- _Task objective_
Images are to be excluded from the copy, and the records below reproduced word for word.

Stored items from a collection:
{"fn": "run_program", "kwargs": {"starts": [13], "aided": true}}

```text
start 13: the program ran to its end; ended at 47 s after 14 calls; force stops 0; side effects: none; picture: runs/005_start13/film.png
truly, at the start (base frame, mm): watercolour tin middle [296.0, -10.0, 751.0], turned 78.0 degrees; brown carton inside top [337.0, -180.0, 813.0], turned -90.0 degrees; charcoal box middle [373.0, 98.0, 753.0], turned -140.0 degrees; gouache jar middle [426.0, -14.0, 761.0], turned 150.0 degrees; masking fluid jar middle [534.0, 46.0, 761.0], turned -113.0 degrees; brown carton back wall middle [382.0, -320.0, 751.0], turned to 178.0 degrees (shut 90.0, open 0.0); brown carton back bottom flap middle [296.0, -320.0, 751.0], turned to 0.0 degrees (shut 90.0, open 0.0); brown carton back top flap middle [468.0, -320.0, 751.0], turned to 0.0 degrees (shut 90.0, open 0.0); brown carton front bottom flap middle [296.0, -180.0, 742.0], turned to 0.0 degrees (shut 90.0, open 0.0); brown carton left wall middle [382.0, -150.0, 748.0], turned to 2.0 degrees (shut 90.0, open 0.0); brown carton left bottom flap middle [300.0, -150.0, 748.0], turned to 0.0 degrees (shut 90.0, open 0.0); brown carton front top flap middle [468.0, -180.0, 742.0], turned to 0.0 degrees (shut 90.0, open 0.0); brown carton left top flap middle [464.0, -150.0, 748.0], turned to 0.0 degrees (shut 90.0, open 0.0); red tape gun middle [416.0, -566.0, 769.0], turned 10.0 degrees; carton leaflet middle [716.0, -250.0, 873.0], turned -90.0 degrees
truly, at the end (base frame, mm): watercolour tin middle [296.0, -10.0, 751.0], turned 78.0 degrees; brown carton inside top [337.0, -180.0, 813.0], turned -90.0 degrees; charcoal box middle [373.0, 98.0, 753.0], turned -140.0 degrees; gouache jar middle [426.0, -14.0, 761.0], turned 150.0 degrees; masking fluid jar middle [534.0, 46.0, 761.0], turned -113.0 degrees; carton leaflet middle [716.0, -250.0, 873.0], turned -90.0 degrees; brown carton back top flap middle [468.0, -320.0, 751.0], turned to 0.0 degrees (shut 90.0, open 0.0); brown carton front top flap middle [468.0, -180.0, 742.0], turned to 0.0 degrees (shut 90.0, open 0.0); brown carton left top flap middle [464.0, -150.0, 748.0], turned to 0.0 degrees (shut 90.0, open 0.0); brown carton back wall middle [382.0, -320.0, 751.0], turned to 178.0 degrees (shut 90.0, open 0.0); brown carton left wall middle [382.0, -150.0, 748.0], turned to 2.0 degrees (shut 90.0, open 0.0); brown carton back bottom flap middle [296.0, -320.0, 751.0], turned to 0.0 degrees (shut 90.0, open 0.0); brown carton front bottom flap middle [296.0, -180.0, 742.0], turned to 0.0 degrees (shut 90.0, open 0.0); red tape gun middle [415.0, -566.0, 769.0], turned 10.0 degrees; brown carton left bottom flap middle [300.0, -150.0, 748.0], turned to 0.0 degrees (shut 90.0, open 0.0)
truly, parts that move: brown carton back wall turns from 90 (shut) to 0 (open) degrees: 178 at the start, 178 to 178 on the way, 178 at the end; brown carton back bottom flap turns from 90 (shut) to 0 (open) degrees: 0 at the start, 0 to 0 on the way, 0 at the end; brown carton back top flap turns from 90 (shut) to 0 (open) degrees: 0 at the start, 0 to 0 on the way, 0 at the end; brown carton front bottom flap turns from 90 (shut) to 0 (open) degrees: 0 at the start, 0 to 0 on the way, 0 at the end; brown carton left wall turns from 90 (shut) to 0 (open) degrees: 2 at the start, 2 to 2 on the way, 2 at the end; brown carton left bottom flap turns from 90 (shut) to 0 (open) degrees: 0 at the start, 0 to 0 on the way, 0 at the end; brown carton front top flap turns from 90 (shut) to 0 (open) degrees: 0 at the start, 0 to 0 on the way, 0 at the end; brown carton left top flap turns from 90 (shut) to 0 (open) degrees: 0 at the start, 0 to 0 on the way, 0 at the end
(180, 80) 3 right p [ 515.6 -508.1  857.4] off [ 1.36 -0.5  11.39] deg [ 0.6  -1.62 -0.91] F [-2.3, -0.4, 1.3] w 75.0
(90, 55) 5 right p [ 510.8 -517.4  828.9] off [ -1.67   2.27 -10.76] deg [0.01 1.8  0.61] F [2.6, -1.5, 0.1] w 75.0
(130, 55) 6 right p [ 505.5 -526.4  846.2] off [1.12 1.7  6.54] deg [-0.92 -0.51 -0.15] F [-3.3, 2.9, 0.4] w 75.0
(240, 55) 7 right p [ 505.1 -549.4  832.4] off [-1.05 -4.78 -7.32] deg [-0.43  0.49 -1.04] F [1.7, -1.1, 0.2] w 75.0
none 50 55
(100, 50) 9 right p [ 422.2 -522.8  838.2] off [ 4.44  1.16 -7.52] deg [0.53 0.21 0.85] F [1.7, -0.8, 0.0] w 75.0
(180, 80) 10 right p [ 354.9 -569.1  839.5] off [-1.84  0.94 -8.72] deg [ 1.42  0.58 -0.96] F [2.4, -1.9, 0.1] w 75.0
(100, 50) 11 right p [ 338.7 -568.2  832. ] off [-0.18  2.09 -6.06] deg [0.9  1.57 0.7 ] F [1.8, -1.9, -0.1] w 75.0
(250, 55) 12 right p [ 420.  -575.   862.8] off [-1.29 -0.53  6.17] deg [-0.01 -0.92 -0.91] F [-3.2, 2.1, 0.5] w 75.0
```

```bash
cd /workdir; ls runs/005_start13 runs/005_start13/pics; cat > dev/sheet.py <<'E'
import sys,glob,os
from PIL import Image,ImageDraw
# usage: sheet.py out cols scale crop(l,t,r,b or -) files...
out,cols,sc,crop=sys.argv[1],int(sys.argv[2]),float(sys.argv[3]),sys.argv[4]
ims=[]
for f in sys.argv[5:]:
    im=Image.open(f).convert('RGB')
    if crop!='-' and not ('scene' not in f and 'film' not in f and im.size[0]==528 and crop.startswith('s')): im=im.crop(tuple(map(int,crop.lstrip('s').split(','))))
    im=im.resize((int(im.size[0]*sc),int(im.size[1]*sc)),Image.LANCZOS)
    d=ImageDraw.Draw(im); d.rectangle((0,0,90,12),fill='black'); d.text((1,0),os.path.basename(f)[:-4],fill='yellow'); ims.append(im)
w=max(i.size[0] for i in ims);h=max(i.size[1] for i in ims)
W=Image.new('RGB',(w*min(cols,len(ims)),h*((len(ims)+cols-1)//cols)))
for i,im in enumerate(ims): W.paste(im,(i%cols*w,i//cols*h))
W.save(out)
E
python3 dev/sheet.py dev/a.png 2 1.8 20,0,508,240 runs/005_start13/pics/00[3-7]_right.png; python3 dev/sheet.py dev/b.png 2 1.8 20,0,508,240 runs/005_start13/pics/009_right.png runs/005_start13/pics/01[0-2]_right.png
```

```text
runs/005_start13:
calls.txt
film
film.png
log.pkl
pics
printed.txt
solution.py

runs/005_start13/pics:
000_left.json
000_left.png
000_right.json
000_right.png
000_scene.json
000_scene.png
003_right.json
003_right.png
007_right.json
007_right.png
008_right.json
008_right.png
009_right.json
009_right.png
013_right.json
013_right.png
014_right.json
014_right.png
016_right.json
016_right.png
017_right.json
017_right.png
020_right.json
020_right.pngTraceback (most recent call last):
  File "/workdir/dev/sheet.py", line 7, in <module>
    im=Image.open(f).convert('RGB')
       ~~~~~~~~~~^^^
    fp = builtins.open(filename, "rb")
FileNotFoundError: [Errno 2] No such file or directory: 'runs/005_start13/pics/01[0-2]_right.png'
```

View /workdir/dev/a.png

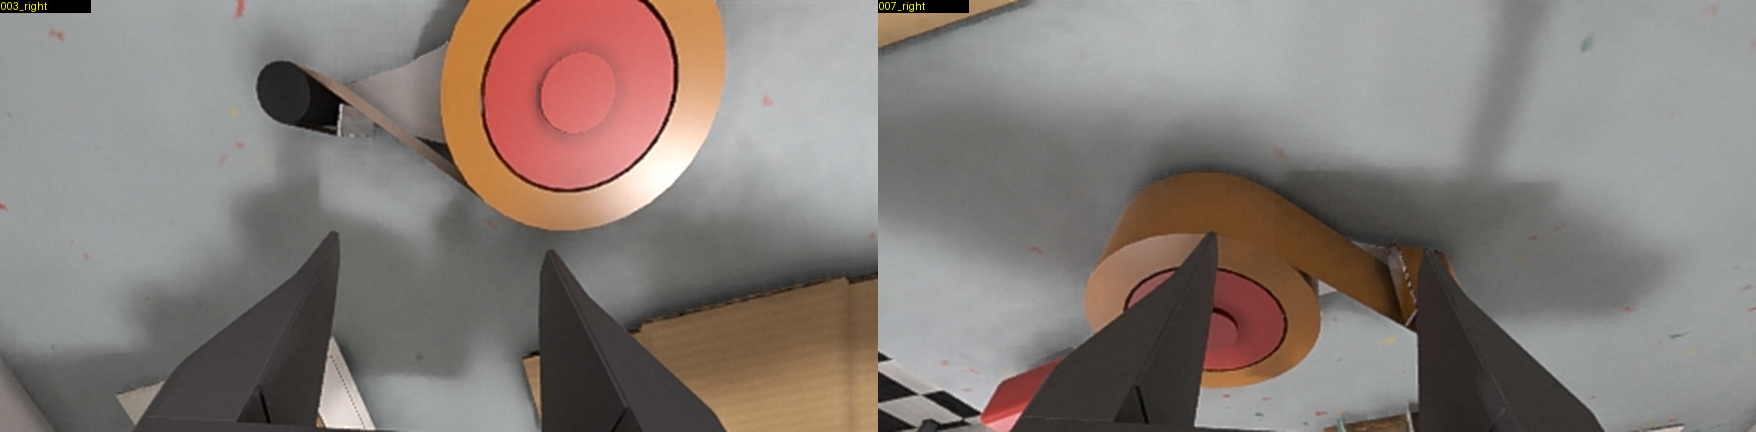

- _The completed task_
{"fn": "run_program", "kwargs": {"starts": [13], "aided": true}}

```text
start 13: the program ran to its end; ended at 47 s after 14 calls; force stops 0; side effects: none; picture: runs/005_start13/film.png
truly, at the start (base frame, mm): watercolour tin middle [296.0, -10.0, 751.0], turned 78.0 degrees; brown carton inside top [337.0, -180.0, 813.0], turned -90.0 degrees; charcoal box middle [373.0, 98.0, 753.0], turned -140.0 degrees; gouache jar middle [426.0, -14.0, 761.0], turned 150.0 degrees; masking fluid jar middle [534.0, 46.0, 761.0], turned -113.0 degrees; brown carton back wall middle [382.0, -320.0, 751.0], turned to 178.0 degrees (shut 90.0, open 0.0); brown carton back bottom flap middle [296.0, -320.0, 751.0], turned to 0.0 degrees (shut 90.0, open 0.0); brown carton back top flap middle [468.0, -320.0, 751.0], turned to 0.0 degrees (shut 90.0, open 0.0); brown carton front bottom flap middle [296.0, -180.0, 742.0], turned to 0.0 degrees (shut 90.0, open 0.0); brown carton left wall middle [382.0, -150.0, 748.0], turned to 2.0 degrees (shut 90.0, open 0.0); brown carton left bottom flap middle [300.0, -150.0, 748.0], turned to 0.0 degrees (shut 90.0, open 0.0); brown carton front top flap middle [468.0, -180.0, 742.0], turned to 0.0 degrees (shut 90.0, open 0.0); brown carton left top flap middle [464.0, -150.0, 748.0], turned to 0.0 degrees (shut 90.0, open 0.0); red tape gun middle [416.0, -566.0, 769.0], turned 10.0 degrees; carton leaflet middle [716.0, -250.0, 873.0], turned -90.0 degrees
truly, at the end (base frame, mm): watercolour tin middle [296.0, -10.0, 751.0], turned 78.0 degrees; brown carton inside top [337.0, -180.0, 813.0], turned -90.0 degrees; charcoal box middle [373.0, 98.0, 753.0], turned -140.0 degrees; gouache jar middle [426.0, -14.0, 761.0], turned 150.0 degrees; masking fluid jar middle [534.0, 46.0, 761.0], turned -113.0 degrees; carton leaflet middle [716.0, -250.0, 873.0], turned -90.0 degrees; brown carton back top flap middle [468.0, -320.0, 751.0], turned to 0.0 degrees (shut 90.0, open 0.0); brown carton front top flap middle [468.0, -180.0, 742.0], turned to 0.0 degrees (shut 90.0, open 0.0); brown carton left top flap middle [464.0, -150.0, 748.0], turned to 0.0 degrees (shut 90.0, open 0.0); brown carton back wall middle [382.0, -320.0, 751.0], turned to 178.0 degrees (shut 90.0, open 0.0); brown carton left wall middle [382.0, -150.0, 748.0], turned to 2.0 degrees (shut 90.0, open 0.0); brown carton back bottom flap middle [296.0, -320.0, 751.0], turned to 0.0 degrees (shut 90.0, open 0.0); brown carton front bottom flap middle [296.0, -180.0, 742.0], turned to 0.0 degrees (shut 90.0, open 0.0); red tape gun middle [415.0, -566.0, 769.0], turned 10.0 degrees; brown carton left bottom flap middle [300.0, -150.0, 748.0], turned to 0.0 degrees (shut 90.0, open 0.0)
truly, parts that move: brown carton back wall turns from 90 (shut) to 0 (open) degrees: 178 at the start, 178 to 178 on the way, 178 at the end; brown carton back bottom flap turns from 90 (shut) to 0 (open) degrees: 0 at the start, 0 to 0 on the way, 0 at the end; brown carton back top flap turns from 90 (shut) to 0 (open) degrees: 0 at the start, 0 to 0 on the way, 0 at the end; brown carton front bottom flap turns from 90 (shut) to 0 (open) degrees: 0 at the start, 0 to 0 on the way, 0 at the end; brown carton left wall turns from 90 (shut) to 0 (open) degrees: 2 at the start, 2 to 2 on the way, 2 at the end; brown carton left bottom flap turns from 90 (shut) to 0 (open) degrees: 0 at the start, 0 to 0 on the way, 0 at the end; brown carton front top flap turns from 90 (shut) to 0 (open) degrees: 0 at the start, 0 to 0 on the way, 0 at the end; brown carton left top flap turns from 90 (shut) to 0 (open) degrees: 0 at the start, 0 to 0 on the way, 0 at the end
(180, 80) 3 right p [ 515.6 -508.1  857.4] off [ 1.36 -0.5  11.39] deg [ 0.6  -1.62 -0.91] F [-2.3, -0.4, 1.3] w 75.0
(90, 55) 5 right p [ 510.8 -517.4  828.9] off [ -1.67   2.27 -10.76] deg [0.01 1.8  0.61] F [2.6, -1.5, 0.1] w 75.0
(130, 55) 6 right p [ 505.5 -526.4  846.2] off [1.12 1.7  6.54] deg [-0.92 -0.51 -0.15] F [-3.3, 2.9, 0.4] w 75.0
(240, 55) 7 right p [ 505.1 -549.4  832.4] off [-1.05 -4.78 -7.32] deg [-0.43  0.49 -1.04] F [1.7, -1.1, 0.2] w 75.0
none 50 55
(100, 50) 9 right p [ 422.2 -522.8  838.2] off [ 4.44  1.16 -7.52] deg [0.53 0.21 0.85] F [1.7, -0.8, 0.0] w 75.0
(180, 80) 10 right p [ 354.9 -569.1  839.5] off [-1.84  0.94 -8.72] deg [ 1.42  0.58 -0.96] F [2.4, -1.9, 0.1] w 75.0
(100, 50) 11 right p [ 338.7 -568.2  832. ] off [-0.18  2.09 -6.06] deg [0.9  1.57 0.7 ] F [1.8, -1.9, -0.1] w 75.0
(250, 55) 12 right p [ 420.  -575.   862.8] off [-1.29 -0.53  6.17] deg [-0.01 -0.92 -0.91] F [-3.2, 2.1, 0.5] w 75.0
```

```bash
cd /workdir; ls runs/005_start13 runs/005_start13/pics; cat > dev/sheet.py <<'E'
import sys,glob,os
from PIL import Image,ImageDraw
# usage: sheet.py out cols scale crop(l,t,r,b or -) files...
out,cols,sc,crop=sys.argv[1],int(sys.argv[2]),float(sys.argv[3]),sys.argv[4]
ims=[]
for f in sys.argv[5:]:
    im=Image.open(f).convert('RGB')
    if crop!='-' and not ('scene' not in f and 'film' not in f and im.size[0]==528 and crop.startswith('s')): im=im.crop(tuple(map(int,crop.lstrip('s').split(','))))
    im=im.resize((int(im.size[0]*sc),int(im.size[1]*sc)),Image.LANCZOS)
    d=ImageDraw.Draw(im); d.rectangle((0,0,90,12),fill='black'); d.text((1,0),os.path.basename(f)[:-4],fill='yellow'); ims.append(im)
w=max(i.size[0] for i in ims);h=max(i.size[1] for i in ims)
W=Image.new('RGB',(w*min(cols,len(ims)),h*((len(ims)+cols-1)//cols)))
for i,im in enumerate(ims): W.paste(im,(i%cols*w,i//cols*h))
W.save(out)
E
python3 dev/sheet.py dev/a.png 2 1.8 20,0,508,240 runs/005_start13/pics/00[3-7]_right.png; python3 dev/sheet.py dev/b.png 2 1.8 20,0,508,240 runs/005_start13/pics/009_right.png runs/005_start13/pics/01[0-2]_right.png
```

```text
runs/005_start13:
calls.txt
film
film.png
log.pkl
pics
printed.txt
solution.py

runs/005_start13/pics:
000_left.json
000_left.png
000_right.json
000_right.png
000_scene.json
000_scene.png
003_right.json
003_right.png
007_right.json
007_right.png
008_right.json
008_right.png
009_right.json
009_right.png
013_right.json
013_right.png
014_right.json
014_right.png
016_right.json
016_right.png
017_right.json
017_right.png
020_right.json
020_right.pngTraceback (most recent call last):
  File "/workdir/dev/sheet.py", line 7, in <module>
    im=Image.open(f).convert('RGB')
       ~~~~~~~~~~^^^
    fp = builtins.open(filename, "rb")
FileNotFoundError: [Errno 2] No such file or directory: 'runs/005_start13/pics/01[0-2]_right.png'
```

View /workdir/dev/a.png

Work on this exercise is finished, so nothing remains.